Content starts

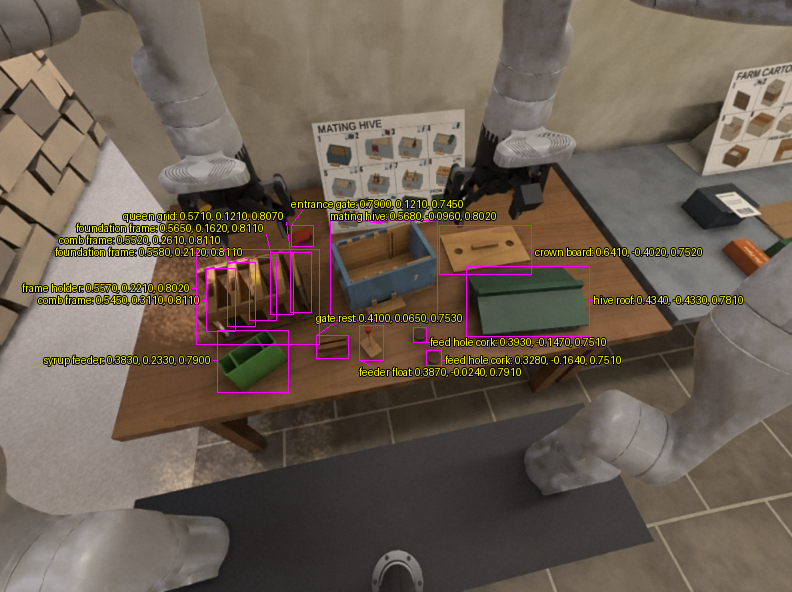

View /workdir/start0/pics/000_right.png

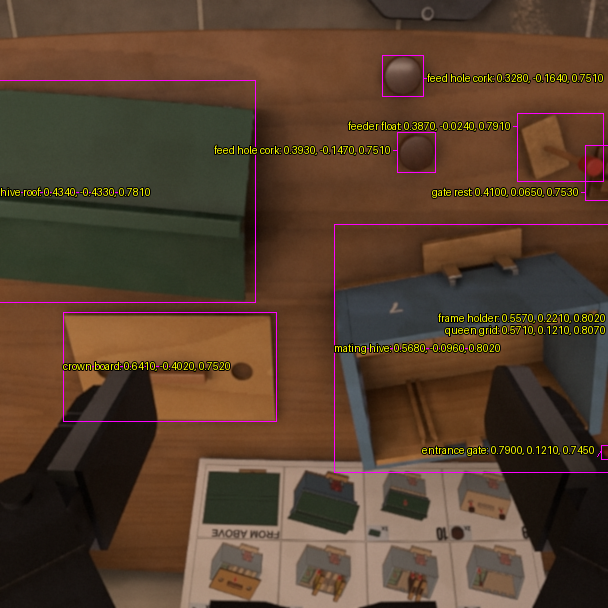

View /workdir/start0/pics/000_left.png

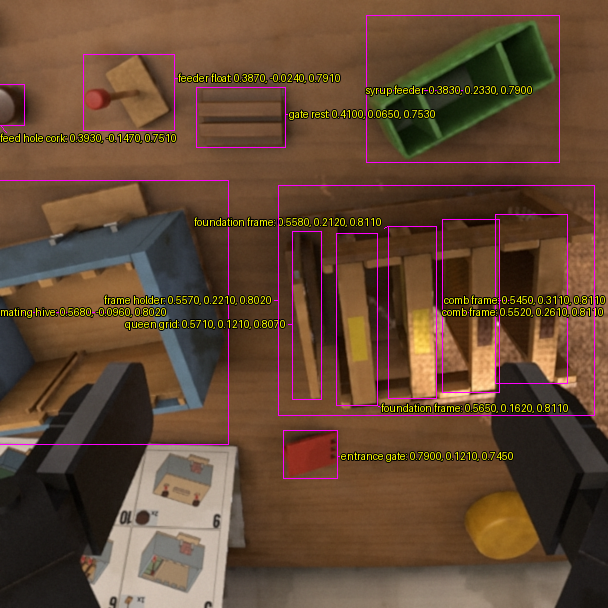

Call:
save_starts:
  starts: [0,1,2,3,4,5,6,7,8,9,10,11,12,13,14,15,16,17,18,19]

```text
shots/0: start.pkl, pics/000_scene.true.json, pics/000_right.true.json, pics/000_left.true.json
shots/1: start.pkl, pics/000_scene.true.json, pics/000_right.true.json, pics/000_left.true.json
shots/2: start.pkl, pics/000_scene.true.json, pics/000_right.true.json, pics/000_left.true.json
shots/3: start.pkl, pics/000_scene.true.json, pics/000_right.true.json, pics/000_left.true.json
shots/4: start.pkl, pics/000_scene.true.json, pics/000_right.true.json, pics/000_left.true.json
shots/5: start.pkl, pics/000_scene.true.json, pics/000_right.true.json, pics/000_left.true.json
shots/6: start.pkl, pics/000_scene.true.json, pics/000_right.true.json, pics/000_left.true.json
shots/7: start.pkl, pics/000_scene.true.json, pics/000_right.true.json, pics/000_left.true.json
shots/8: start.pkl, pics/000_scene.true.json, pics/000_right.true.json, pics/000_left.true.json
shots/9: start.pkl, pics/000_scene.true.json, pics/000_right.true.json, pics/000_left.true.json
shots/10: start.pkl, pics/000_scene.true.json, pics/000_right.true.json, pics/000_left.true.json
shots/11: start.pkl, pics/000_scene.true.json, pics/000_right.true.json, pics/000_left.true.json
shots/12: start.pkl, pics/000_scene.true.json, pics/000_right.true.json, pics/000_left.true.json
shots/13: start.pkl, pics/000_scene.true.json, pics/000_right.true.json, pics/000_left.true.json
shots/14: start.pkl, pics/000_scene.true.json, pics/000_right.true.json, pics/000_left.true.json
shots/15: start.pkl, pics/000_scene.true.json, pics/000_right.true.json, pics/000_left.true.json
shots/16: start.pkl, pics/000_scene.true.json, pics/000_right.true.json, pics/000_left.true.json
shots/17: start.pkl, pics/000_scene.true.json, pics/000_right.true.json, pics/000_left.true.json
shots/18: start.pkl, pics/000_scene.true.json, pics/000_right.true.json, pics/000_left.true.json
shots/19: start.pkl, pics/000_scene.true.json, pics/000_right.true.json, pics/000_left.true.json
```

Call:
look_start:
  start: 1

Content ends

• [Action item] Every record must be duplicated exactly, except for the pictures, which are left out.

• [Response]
View /workdir/start0/pics/000_right.png


View /workdir/start0/pics/000_left.png


Call:
save_starts:
  starts: [0,1,2,3,4,5,6,7,8,9,10,11,12,13,14,15,16,17,18,19]

```text
shots/0: start.pkl, pics/000_scene.true.json, pics/000_right.true.json, pics/000_left.true.json
shots/1: start.pkl, pics/000_scene.true.json, pics/000_right.true.json, pics/000_left.true.json
shots/2: start.pkl, pics/000_scene.true.json, pics/000_right.true.json, pics/000_left.true.json
shots/3: start.pkl, pics/000_scene.true.json, pics/000_right.true.json, pics/000_left.true.json
shots/4: start.pkl, pics/000_scene.true.json, pics/000_right.true.json, pics/000_left.true.json
shots/5: start.pkl, pics/000_scene.true.json, pics/000_right.true.json, pics/000_left.true.json
shots/6: start.pkl, pics/000_scene.true.json, pics/000_right.true.json, pics/000_left.true.json
shots/7: start.pkl, pics/000_scene.true.json, pics/000_right.true.json, pics/000_left.true.json
shots/8: start.pkl, pics/000_scene.true.json, pics/000_right.true.json, pics/000_left.true.json
shots/9: start.pkl, pics/000_scene.true.json, pics/000_right.true.json, pics/000_left.true.json
shots/10: start.pkl, pics/000_scene.true.json, pics/000_right.true.json, pics/000_left.true.json
shots/11: start.pkl, pics/000_scene.true.json, pics/000_right.true.json, pics/000_left.true.json
shots/12: start.pkl, pics/000_scene.true.json, pics/000_right.true.json, pics/000_left.true.json
shots/13: start.pkl, pics/000_scene.true.json, pics/000_right.true.json, pics/000_left.true.json
shots/14: start.pkl, pics/000_scene.true.json, pics/000_right.true.json, pics/000_left.true.json
shots/15: start.pkl, pics/000_scene.true.json, pics/000_right.true.json, pics/000_left.true.json
shots/16: start.pkl, pics/000_scene.true.json, pics/000_right.true.json, pics/000_left.true.json
shots/17: start.pkl, pics/000_scene.true.json, pics/000_right.true.json, pics/000_left.true.json
shots/18: start.pkl, pics/000_scene.true.json, pics/000_right.true.json, pics/000_left.true.json
shots/19: start.pkl, pics/000_scene.true.json, pics/000_right.true.json, pics/000_left.true.json
```

Call:
look_start:
  start: 1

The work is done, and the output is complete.